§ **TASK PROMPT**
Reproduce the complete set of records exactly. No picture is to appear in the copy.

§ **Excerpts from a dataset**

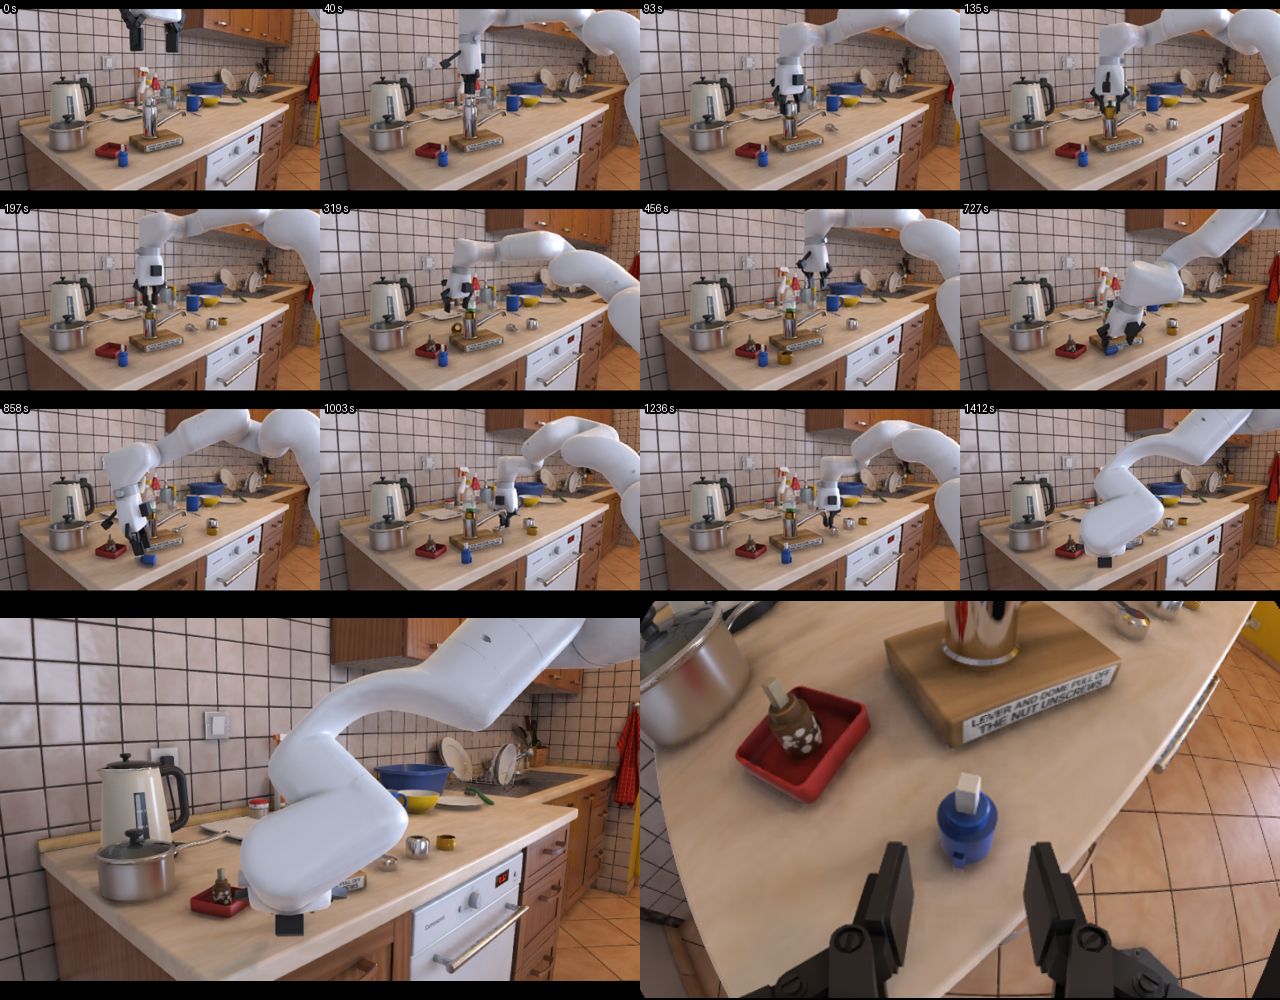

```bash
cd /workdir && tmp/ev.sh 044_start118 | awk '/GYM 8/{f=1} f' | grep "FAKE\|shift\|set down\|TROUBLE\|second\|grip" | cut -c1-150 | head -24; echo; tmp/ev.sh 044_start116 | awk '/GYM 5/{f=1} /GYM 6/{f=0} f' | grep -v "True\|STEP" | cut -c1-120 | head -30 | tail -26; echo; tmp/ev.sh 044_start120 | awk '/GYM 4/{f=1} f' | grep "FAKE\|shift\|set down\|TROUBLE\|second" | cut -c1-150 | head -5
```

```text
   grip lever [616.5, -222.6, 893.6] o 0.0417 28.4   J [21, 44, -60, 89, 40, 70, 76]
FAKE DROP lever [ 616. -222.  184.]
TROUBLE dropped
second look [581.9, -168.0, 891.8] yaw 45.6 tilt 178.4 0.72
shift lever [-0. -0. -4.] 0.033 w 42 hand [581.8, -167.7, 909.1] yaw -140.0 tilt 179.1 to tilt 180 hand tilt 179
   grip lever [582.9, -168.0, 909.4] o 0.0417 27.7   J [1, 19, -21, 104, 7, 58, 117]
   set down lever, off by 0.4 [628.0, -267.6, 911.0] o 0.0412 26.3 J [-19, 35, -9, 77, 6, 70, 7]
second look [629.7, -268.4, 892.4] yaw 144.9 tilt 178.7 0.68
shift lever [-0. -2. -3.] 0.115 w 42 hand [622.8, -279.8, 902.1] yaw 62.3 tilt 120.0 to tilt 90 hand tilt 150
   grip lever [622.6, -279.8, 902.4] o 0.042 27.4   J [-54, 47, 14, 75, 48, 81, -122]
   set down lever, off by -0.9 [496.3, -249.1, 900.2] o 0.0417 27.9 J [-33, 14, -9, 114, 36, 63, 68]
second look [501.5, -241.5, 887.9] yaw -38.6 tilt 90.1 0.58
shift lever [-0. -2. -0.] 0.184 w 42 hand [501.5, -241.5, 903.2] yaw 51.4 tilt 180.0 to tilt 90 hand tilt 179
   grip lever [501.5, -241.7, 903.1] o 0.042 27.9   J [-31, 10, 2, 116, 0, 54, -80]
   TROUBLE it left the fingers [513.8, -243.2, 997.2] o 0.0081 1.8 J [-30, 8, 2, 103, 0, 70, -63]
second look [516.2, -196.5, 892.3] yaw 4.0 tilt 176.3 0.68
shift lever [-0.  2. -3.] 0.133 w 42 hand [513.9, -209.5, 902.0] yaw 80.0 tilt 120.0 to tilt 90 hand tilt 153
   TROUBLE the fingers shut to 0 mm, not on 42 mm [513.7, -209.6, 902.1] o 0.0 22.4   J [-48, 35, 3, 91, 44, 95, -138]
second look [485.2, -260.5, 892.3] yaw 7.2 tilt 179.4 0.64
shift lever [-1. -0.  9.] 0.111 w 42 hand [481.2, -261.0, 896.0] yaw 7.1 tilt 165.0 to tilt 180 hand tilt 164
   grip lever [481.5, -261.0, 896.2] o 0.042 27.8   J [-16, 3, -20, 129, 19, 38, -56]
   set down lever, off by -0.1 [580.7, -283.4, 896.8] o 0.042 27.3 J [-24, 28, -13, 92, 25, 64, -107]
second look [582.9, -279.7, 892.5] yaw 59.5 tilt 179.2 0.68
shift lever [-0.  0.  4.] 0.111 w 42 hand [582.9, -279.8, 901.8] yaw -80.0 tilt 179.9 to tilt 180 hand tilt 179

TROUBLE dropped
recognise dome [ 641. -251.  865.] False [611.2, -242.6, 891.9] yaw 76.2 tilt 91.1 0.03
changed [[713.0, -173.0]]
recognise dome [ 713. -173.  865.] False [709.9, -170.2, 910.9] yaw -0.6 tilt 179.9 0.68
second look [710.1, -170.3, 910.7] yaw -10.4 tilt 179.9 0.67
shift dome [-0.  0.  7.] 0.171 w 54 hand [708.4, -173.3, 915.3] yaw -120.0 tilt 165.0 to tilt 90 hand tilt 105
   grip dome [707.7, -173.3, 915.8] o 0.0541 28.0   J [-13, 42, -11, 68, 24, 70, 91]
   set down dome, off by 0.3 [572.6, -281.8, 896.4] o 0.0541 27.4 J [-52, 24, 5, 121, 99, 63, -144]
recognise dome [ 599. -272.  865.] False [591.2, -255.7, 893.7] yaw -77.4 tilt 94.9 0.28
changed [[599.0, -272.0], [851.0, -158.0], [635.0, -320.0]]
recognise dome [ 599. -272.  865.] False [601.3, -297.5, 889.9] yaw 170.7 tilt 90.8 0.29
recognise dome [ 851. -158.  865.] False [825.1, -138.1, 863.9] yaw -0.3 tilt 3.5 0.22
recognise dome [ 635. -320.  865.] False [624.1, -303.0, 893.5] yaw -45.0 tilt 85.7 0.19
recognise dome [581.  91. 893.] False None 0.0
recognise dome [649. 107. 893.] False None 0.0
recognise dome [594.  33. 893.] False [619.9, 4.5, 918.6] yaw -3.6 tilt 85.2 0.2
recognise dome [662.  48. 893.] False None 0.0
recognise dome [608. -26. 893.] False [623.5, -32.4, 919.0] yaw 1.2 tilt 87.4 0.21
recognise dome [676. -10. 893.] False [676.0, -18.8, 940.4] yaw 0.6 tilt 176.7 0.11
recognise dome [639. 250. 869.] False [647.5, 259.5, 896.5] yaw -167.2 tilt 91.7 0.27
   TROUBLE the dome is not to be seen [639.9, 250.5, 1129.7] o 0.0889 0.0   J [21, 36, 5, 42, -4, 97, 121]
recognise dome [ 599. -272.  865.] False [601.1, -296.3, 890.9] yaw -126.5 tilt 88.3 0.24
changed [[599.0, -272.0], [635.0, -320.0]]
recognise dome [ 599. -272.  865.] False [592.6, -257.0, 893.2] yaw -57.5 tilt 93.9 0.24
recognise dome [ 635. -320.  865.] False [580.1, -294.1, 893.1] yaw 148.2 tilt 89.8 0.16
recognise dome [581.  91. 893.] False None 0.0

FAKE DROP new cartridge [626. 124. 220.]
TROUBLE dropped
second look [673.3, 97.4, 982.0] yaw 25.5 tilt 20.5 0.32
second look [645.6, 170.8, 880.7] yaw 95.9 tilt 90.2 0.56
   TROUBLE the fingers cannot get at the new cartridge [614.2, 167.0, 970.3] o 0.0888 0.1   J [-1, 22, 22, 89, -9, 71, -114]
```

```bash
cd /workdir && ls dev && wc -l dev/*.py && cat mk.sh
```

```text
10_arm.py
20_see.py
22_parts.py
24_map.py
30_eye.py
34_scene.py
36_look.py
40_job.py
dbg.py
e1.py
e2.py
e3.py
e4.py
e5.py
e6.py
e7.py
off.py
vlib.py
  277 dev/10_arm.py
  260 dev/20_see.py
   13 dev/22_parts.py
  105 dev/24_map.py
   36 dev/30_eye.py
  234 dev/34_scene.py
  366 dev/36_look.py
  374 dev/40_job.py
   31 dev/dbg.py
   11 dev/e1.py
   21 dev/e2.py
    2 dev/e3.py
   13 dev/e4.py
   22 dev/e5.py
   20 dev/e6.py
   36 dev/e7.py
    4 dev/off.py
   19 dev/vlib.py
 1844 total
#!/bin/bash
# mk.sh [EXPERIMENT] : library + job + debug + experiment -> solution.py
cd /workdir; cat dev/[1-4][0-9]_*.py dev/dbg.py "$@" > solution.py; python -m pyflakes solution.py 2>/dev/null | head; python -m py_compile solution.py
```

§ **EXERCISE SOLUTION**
```bash
cd /workdir && tmp/ev.sh 044_start118 | awk '/GYM 8/{f=1} f' | grep "FAKE\|shift\|set down\|TROUBLE\|second\|grip" | cut -c1-150 | head -24; echo; tmp/ev.sh 044_start116 | awk '/GYM 5/{f=1} /GYM 6/{f=0} f' | grep -v "True\|STEP" | cut -c1-120 | head -30 | tail -26; echo; tmp/ev.sh 044_start120 | awk '/GYM 4/{f=1} f' | grep "FAKE\|shift\|set down\|TROUBLE\|second" | cut -c1-150 | head -5
```

```text
   grip lever [616.5, -222.6, 893.6] o 0.0417 28.4   J [21, 44, -60, 89, 40, 70, 76]
FAKE DROP lever [ 616. -222.  184.]
TROUBLE dropped
second look [581.9, -168.0, 891.8] yaw 45.6 tilt 178.4 0.72
shift lever [-0. -0. -4.] 0.033 w 42 hand [581.8, -167.7, 909.1] yaw -140.0 tilt 179.1 to tilt 180 hand tilt 179
   grip lever [582.9, -168.0, 909.4] o 0.0417 27.7   J [1, 19, -21, 104, 7, 58, 117]
   set down lever, off by 0.4 [628.0, -267.6, 911.0] o 0.0412 26.3 J [-19, 35, -9, 77, 6, 70, 7]
second look [629.7, -268.4, 892.4] yaw 144.9 tilt 178.7 0.68
shift lever [-0. -2. -3.] 0.115 w 42 hand [622.8, -279.8, 902.1] yaw 62.3 tilt 120.0 to tilt 90 hand tilt 150
   grip lever [622.6, -279.8, 902.4] o 0.042 27.4   J [-54, 47, 14, 75, 48, 81, -122]
   set down lever, off by -0.9 [496.3, -249.1, 900.2] o 0.0417 27.9 J [-33, 14, -9, 114, 36, 63, 68]
second look [501.5, -241.5, 887.9] yaw -38.6 tilt 90.1 0.58
shift lever [-0. -2. -0.] 0.184 w 42 hand [501.5, -241.5, 903.2] yaw 51.4 tilt 180.0 to tilt 90 hand tilt 179
   grip lever [501.5, -241.7, 903.1] o 0.042 27.9   J [-31, 10, 2, 116, 0, 54, -80]
   TROUBLE it left the fingers [513.8, -243.2, 997.2] o 0.0081 1.8 J [-30, 8, 2, 103, 0, 70, -63]
second look [516.2, -196.5, 892.3] yaw 4.0 tilt 176.3 0.68
shift lever [-0.  2. -3.] 0.133 w 42 hand [513.9, -209.5, 902.0] yaw 80.0 tilt 120.0 to tilt 90 hand tilt 153
   TROUBLE the fingers shut to 0 mm, not on 42 mm [513.7, -209.6, 902.1] o 0.0 22.4   J [-48, 35, 3, 91, 44, 95, -138]
second look [485.2, -260.5, 892.3] yaw 7.2 tilt 179.4 0.64
shift lever [-1. -0.  9.] 0.111 w 42 hand [481.2, -261.0, 896.0] yaw 7.1 tilt 165.0 to tilt 180 hand tilt 164
   grip lever [481.5, -261.0, 896.2] o 0.042 27.8   J [-16, 3, -20, 129, 19, 38, -56]
   set down lever, off by -0.1 [580.7, -283.4, 896.8] o 0.042 27.3 J [-24, 28, -13, 92, 25, 64, -107]
second look [582.9, -279.7, 892.5] yaw 59.5 tilt 179.2 0.68
shift lever [-0.  0.  4.] 0.111 w 42 hand [582.9, -279.8, 901.8] yaw -80.0 tilt 179.9 to tilt 180 hand tilt 179

TROUBLE dropped
recognise dome [ 641. -251.  865.] False [611.2, -242.6, 891.9] yaw 76.2 tilt 91.1 0.03
changed [[713.0, -173.0]]
recognise dome [ 713. -173.  865.] False [709.9, -170.2, 910.9] yaw -0.6 tilt 179.9 0.68
second look [710.1, -170.3, 910.7] yaw -10.4 tilt 179.9 0.67
shift dome [-0.  0.  7.] 0.171 w 54 hand [708.4, -173.3, 915.3] yaw -120.0 tilt 165.0 to tilt 90 hand tilt 105
   grip dome [707.7, -173.3, 915.8] o 0.0541 28.0   J [-13, 42, -11, 68, 24, 70, 91]
   set down dome, off by 0.3 [572.6, -281.8, 896.4] o 0.0541 27.4 J [-52, 24, 5, 121, 99, 63, -144]
recognise dome [ 599. -272.  865.] False [591.2, -255.7, 893.7] yaw -77.4 tilt 94.9 0.28
changed [[599.0, -272.0], [851.0, -158.0], [635.0, -320.0]]
recognise dome [ 599. -272.  865.] False [601.3, -297.5, 889.9] yaw 170.7 tilt 90.8 0.29
recognise dome [ 851. -158.  865.] False [825.1, -138.1, 863.9] yaw -0.3 tilt 3.5 0.22
recognise dome [ 635. -320.  865.] False [624.1, -303.0, 893.5] yaw -45.0 tilt 85.7 0.19
recognise dome [581.  91. 893.] False None 0.0
recognise dome [649. 107. 893.] False None 0.0
recognise dome [594.  33. 893.] False [619.9, 4.5, 918.6] yaw -3.6 tilt 85.2 0.2
recognise dome [662.  48. 893.] False None 0.0
recognise dome [608. -26. 893.] False [623.5, -32.4, 919.0] yaw 1.2 tilt 87.4 0.21
recognise dome [676. -10. 893.] False [676.0, -18.8, 940.4] yaw 0.6 tilt 176.7 0.11
recognise dome [639. 250. 869.] False [647.5, 259.5, 896.5] yaw -167.2 tilt 91.7 0.27
   TROUBLE the dome is not to be seen [639.9, 250.5, 1129.7] o 0.0889 0.0   J [21, 36, 5, 42, -4, 97, 121]
recognise dome [ 599. -272.  865.] False [601.1, -296.3, 890.9] yaw -126.5 tilt 88.3 0.24
changed [[599.0, -272.0], [635.0, -320.0]]
recognise dome [ 599. -272.  865.] False [592.6, -257.0, 893.2] yaw -57.5 tilt 93.9 0.24
recognise dome [ 635. -320.  865.] False [580.1, -294.1, 893.1] yaw 148.2 tilt 89.8 0.16
recognise dome [581.  91. 893.] False None 0.0

FAKE DROP new cartridge [626. 124. 220.]
TROUBLE dropped
second look [673.3, 97.4, 982.0] yaw 25.5 tilt 20.5 0.32
second look [645.6, 170.8, 880.7] yaw 95.9 tilt 90.2 0.56
   TROUBLE the fingers cannot get at the new cartridge [614.2, 167.0, 970.3] o 0.0888 0.1   J [-1, 22, 22, 89, -9, 71, -114]
```

```bash
cd /workdir && ls dev && wc -l dev/*.py && cat mk.sh
```

```text
10_arm.py
20_see.py
22_parts.py
24_map.py
30_eye.py
34_scene.py
36_look.py
40_job.py
dbg.py
e1.py
e2.py
e3.py
e4.py
e5.py
e6.py
e7.py
off.py
vlib.py
  277 dev/10_arm.py
  260 dev/20_see.py
   13 dev/22_parts.py
  105 dev/24_map.py
   36 dev/30_eye.py
  234 dev/34_scene.py
  366 dev/36_look.py
  374 dev/40_job.py
   31 dev/dbg.py
   11 dev/e1.py
   21 dev/e2.py
    2 dev/e3.py
   13 dev/e4.py
   22 dev/e5.py
   20 dev/e6.py
   36 dev/e7.py
    4 dev/off.py
   19 dev/vlib.py
 1844 total
#!/bin/bash
# mk.sh [EXPERIMENT] : library + job + debug + experiment -> solution.py
cd /workdir; cat dev/[1-4][0-9]_*.py dev/dbg.py "$@" > solution.py; python -m pyflakes solution.py 2>/dev/null | head; python -m py_compile solution.py
```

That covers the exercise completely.